This is the part of the blog where I write about my day for those interested.
They counted the bodies from the fire. One monkey was unaccounted for.
Dammit.
Of course, as we all know, it’s quite hard to sort out charred monkey corpses. Plus, they were locked in tight when I set the fire; none should have been able to escape.
That’s what I told myself, but then I thought I saw something move in the trees behind my house. If the monkey didn’t kill me, the uncertainty would.
The only way I could find solace would be to set a trap for the simian — one that would surely kill it if the monkey were in fact stalking me and planning its revenge. Something quick and deadly so that one shriek would mark the end of this saga.
I tried looking up traps on Wikipedia, but one gets the sense that none of those internet nerds has ever killed anything… has ever watched something slowly bleed to death until its life fades from its eyes much like a polaroid in reverse. No, if I wanted a trap, I’d have to devise it myself. And I’d have no rest until I did.
SarahK prepared a lovely dinner of lemon-mustard chicken and garlic broccoli with pine nuts. It looked quite delicious, but then the dog barked at something unseen out the window. My stomach clenched with dread, and I had no appetite. “Sorry, dear wife, but I’m just not hungry.”
She grabbed me by the collar and stared at me with her intense green eyes. “Next time, stay and make sure they all die!”
I hate it when she’s right.
And remember… if a monkey manages to bite you, you may become one!
Get a flamethrower-you don’t have to be a good shot with a flamethrower, but you do need good insurance.
or
Put a Clinton ’08 sign out front.

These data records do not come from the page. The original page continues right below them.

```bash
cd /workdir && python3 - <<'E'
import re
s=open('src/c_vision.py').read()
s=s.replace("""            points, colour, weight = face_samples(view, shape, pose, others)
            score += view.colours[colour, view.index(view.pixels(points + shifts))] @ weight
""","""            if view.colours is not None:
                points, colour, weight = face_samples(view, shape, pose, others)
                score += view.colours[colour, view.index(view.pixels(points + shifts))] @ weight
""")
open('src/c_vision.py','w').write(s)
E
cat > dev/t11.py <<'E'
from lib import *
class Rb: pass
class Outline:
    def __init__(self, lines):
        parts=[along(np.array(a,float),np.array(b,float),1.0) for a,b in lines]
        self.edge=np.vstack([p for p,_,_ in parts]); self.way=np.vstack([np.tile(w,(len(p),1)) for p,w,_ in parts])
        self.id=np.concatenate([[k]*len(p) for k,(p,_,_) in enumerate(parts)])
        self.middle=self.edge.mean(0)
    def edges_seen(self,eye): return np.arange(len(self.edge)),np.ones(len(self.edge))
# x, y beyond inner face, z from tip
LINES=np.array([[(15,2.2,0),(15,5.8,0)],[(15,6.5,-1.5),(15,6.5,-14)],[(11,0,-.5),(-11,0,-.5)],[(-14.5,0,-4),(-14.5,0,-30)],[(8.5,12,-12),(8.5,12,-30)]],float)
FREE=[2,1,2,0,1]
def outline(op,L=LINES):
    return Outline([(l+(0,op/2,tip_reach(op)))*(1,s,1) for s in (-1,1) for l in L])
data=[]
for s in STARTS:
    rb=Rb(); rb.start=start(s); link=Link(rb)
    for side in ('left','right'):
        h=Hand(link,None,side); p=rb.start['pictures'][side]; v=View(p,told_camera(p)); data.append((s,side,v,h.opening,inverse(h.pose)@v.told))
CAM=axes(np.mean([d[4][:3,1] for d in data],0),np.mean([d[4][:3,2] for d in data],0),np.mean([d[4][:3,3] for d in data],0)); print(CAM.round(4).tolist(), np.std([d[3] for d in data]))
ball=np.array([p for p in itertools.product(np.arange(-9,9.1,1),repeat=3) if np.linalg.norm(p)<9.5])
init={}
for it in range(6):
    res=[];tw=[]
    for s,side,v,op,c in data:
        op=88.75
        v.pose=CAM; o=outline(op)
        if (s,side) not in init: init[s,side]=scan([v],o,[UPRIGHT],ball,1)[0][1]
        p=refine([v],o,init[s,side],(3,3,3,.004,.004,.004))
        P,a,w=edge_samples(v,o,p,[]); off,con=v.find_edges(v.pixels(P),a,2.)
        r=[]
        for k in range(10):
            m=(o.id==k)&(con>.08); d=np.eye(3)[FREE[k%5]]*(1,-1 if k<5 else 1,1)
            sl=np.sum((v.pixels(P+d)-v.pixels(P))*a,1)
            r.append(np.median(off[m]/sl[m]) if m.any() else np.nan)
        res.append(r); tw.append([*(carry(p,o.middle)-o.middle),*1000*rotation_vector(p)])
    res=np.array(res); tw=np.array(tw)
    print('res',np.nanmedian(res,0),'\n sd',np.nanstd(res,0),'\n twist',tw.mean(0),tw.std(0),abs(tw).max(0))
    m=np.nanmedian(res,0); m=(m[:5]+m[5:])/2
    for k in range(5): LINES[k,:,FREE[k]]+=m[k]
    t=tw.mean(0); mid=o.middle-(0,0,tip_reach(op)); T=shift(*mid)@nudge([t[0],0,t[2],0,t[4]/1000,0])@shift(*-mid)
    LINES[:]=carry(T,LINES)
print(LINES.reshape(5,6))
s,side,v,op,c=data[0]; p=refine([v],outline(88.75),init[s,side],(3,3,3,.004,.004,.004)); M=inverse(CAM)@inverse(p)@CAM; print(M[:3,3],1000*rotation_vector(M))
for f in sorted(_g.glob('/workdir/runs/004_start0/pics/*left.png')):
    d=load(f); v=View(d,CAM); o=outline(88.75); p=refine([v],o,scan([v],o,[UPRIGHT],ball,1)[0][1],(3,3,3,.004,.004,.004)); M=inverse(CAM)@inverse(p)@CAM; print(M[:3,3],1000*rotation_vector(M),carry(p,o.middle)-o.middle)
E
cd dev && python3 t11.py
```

Those damn dirty apes would never bother a supporter of their fearless leader-Hitlery!
Or maybe that’s vampires.
I get those mixed up sometimes.
P.S. The flamethrower also works on Aquaman!
I bet that that monkey was a Joo-ish monkey who was warned of Frank’s attack ahead of time by the Bush administration, which is why he wasn’t in the cage when the demolition charges (planted by the Bush administration months in advace because as we all know by now, fire can’t melt steel) went off.
always listen to the lovely and talented SarahK
Shouldn’t you and Sarah put on “The Collar” after dinner rather than before?
State of the Frank Report is my new favorite.
Here is how you should build your trap. Dig a big pit and fill it with quicksand. Then cut all the branches above the pit 3/4 of the way through so that when the monkey grabs the branch it will brake and the monkey should fall square into the pit. I’ve used that trap tons of times.
It’s true; if you’re gonna kill ’em, KILL THEM ALL! There’s no reason to leave a job unfinished. :-p
Just make sure that you stay with the body until sunrise. That way you make sure it is good an dead.
here’s a better trap:
get your gun and sit in a lawn chair out in front of your house with a hillary/obama/edwards in 2008 sign.
within minutes, every monkey-face and monkey within a 100 mile radius will converge on your house. you can then pick off the one you want.
…or, you can use the flamethower and get ’em all.
I’m sorry, but I must speak up here! Who is the idiot that decided it’s okay to put lemon on chicken?